Nagash looked down at his Mortarch. ‘Humour?’

Arkhan looked up. ‘It seemed appropriate, given the situation.’

Nagash studied him for a moment. ‘Very well.’ He looked up. ‘The outer wave of the cataclysm will have reached even the outermost edge of Azyr by now. Sigmar will know what I have done.’

‘You sound pleased.’

‘I am. Despite my earlier intentions, I find that I wish him to know. I want the betrayer to see that I am at last supreme, in my realm. He is a fleck of starlight, an echo of thunder, but I am Shyish itself. I am death, and death’s shadow. All things come to me eventually. Even gods.’ He turned, staring across the wastes. ‘But for now, I will be content in retaking my realm at last. The squatters will be driven from the temples, and the last underworlds bound to my will.’

‘They will try to stop you.’

‘Let them. Let Sigmar himself come and meet me in battle once more.’ Nagash snatched up a block of shadeglass and tore it in two. He cast the pieces aside. ‘I will break him. I will snuff the stars themselves, if I wish. The God-King will not stand against me.’

‘It is not Sigmar that concerns me, my lord.’

Nagash drew himself to his full height. ‘Sigmar is the only concern. The Ruinous Powers are but vermin, clustered at the threshold of my realm. I will deal with them as and when they choose to pit their wiles against mine. But Sigmar…’ Nagash touched his skull. He remembered things, sometimes. Events that had not happened, or rather, had happened to another him, in another turn of the universal wheel.
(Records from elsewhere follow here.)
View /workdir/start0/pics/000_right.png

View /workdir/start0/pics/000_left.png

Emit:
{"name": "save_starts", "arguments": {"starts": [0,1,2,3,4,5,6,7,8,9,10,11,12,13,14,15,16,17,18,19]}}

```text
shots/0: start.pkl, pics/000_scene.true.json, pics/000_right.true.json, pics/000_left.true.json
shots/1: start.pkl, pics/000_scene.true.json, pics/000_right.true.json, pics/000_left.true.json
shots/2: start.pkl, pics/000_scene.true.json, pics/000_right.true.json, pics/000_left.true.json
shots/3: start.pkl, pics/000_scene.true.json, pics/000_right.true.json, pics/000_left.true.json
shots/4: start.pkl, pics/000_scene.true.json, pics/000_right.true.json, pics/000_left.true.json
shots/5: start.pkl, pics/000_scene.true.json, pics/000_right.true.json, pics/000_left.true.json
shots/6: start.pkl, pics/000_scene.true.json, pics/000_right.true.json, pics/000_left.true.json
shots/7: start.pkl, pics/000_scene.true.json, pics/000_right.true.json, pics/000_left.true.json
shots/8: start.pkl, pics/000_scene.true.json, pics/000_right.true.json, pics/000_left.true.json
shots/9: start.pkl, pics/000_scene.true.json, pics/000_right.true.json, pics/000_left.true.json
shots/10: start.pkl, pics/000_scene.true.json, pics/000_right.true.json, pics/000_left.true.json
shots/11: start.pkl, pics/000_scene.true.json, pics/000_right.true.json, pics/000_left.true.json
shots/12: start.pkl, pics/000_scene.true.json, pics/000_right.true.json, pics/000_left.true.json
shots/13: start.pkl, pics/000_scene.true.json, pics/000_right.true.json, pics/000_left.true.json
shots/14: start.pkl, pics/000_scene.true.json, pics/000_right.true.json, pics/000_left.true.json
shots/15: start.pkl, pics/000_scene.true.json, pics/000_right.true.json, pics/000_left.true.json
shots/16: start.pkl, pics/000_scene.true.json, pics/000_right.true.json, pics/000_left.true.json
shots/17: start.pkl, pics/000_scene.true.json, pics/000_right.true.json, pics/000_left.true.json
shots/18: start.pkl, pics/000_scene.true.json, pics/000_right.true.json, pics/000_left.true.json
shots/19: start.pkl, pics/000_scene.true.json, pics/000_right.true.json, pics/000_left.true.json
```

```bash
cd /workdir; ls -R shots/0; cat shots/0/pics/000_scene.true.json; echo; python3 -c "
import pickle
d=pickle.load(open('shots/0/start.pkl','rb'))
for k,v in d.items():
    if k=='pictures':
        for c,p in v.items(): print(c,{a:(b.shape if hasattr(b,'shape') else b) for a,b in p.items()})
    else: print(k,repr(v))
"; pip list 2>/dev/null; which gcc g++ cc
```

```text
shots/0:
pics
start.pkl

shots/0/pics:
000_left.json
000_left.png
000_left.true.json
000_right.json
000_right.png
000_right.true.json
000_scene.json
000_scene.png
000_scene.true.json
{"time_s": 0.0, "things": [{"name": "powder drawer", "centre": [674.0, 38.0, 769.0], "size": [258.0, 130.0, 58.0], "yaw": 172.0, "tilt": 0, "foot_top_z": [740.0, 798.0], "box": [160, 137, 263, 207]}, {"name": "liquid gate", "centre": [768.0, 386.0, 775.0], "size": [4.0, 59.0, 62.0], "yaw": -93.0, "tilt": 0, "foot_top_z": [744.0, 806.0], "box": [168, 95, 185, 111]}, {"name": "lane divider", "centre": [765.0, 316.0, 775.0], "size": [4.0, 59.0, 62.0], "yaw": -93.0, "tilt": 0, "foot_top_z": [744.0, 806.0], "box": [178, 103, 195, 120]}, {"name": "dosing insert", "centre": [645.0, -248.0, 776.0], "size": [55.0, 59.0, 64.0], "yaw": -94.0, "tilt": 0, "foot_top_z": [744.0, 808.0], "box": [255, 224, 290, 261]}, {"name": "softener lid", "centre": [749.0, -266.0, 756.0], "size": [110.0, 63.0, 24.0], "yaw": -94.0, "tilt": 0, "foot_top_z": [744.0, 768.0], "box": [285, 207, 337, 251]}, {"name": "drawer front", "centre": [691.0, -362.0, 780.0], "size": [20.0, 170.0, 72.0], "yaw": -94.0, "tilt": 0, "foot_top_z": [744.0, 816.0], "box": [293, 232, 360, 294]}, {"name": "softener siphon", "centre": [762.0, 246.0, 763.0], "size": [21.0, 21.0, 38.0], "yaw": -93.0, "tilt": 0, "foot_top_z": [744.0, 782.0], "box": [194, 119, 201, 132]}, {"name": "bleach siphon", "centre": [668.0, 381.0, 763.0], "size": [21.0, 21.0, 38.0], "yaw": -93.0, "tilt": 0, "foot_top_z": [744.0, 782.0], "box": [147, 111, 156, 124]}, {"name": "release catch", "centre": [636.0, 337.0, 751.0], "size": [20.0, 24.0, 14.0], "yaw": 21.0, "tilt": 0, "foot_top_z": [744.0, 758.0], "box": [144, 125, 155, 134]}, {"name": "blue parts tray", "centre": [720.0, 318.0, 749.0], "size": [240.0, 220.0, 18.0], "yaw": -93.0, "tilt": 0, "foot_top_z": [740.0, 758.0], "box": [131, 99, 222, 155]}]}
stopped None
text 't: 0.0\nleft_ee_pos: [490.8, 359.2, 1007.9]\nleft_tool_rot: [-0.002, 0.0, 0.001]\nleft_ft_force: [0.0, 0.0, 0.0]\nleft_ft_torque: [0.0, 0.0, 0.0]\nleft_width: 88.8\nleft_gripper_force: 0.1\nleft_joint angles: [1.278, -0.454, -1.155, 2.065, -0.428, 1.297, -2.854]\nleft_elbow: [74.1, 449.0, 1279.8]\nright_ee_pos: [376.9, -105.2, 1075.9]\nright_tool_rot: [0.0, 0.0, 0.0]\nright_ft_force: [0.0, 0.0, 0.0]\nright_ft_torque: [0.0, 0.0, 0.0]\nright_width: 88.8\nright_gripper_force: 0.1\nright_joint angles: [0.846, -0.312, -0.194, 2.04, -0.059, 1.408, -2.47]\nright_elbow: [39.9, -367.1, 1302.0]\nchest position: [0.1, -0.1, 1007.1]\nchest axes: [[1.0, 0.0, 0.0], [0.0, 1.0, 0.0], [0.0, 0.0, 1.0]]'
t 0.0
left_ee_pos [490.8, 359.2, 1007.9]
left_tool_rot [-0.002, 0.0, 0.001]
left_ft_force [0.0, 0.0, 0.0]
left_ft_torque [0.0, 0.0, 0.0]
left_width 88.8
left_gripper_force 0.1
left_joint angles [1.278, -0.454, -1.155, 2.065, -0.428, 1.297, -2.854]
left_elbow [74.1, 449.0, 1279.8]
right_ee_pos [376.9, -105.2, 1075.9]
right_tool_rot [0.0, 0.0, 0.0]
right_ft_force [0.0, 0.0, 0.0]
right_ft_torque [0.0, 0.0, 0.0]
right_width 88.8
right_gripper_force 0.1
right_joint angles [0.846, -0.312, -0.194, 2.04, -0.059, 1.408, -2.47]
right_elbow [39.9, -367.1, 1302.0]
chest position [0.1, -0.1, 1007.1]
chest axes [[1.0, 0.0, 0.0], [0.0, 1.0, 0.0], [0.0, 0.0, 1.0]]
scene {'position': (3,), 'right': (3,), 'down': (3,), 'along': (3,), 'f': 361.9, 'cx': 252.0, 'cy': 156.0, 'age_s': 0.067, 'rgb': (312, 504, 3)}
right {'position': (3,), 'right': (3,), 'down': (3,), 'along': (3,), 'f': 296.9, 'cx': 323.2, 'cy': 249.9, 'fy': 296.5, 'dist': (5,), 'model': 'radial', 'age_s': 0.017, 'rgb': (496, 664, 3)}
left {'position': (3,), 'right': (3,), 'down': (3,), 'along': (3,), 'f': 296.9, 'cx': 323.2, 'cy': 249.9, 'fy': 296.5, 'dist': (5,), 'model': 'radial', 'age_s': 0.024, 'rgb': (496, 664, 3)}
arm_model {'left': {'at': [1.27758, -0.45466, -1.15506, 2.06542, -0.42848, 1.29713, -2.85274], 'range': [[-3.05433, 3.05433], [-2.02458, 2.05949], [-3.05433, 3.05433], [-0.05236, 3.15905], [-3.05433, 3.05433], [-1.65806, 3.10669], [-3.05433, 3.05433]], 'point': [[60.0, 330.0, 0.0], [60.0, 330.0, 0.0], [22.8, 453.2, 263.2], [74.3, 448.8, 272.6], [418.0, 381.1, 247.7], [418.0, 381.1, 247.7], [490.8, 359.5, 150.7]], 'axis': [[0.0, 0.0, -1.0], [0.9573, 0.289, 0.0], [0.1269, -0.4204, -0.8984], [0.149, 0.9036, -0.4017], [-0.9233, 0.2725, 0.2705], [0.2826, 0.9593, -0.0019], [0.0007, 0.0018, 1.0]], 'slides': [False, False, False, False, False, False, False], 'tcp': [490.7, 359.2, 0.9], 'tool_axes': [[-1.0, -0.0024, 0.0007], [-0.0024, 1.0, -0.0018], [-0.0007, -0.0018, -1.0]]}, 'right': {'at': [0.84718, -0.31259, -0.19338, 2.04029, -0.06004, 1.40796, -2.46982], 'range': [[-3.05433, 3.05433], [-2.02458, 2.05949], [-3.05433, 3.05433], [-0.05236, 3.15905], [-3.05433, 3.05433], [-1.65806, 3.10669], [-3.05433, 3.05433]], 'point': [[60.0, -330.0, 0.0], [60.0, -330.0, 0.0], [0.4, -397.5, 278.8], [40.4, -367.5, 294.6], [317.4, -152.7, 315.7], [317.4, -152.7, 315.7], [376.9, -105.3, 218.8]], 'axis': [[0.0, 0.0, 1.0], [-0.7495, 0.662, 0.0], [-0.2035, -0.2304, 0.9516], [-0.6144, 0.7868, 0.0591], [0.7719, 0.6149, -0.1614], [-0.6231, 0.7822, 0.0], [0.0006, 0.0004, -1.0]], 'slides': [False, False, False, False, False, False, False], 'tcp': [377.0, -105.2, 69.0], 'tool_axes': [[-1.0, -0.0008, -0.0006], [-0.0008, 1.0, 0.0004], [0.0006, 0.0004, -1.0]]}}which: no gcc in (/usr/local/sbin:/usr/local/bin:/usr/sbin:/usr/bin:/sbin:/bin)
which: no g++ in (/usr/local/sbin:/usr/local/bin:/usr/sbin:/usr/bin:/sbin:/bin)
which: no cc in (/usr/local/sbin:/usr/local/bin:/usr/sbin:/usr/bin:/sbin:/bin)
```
In his mind’s eye, he saw a flash of gold and felt the impact – a hammer, wielded by one who was not yet a god, but would be. He felt his skull shiver to fragments and his spirit fly free, seeking escape from the reverberations of that terrible blow. He heard a voice then. The same voice he had heard at the dawn of the Age of Myth, when he had been freed from his mountain-cairn. A hand, blazing like the heart of a star, had plucked him from his cage of eternal night. The one who had freed him, fought beside him… betrayed him.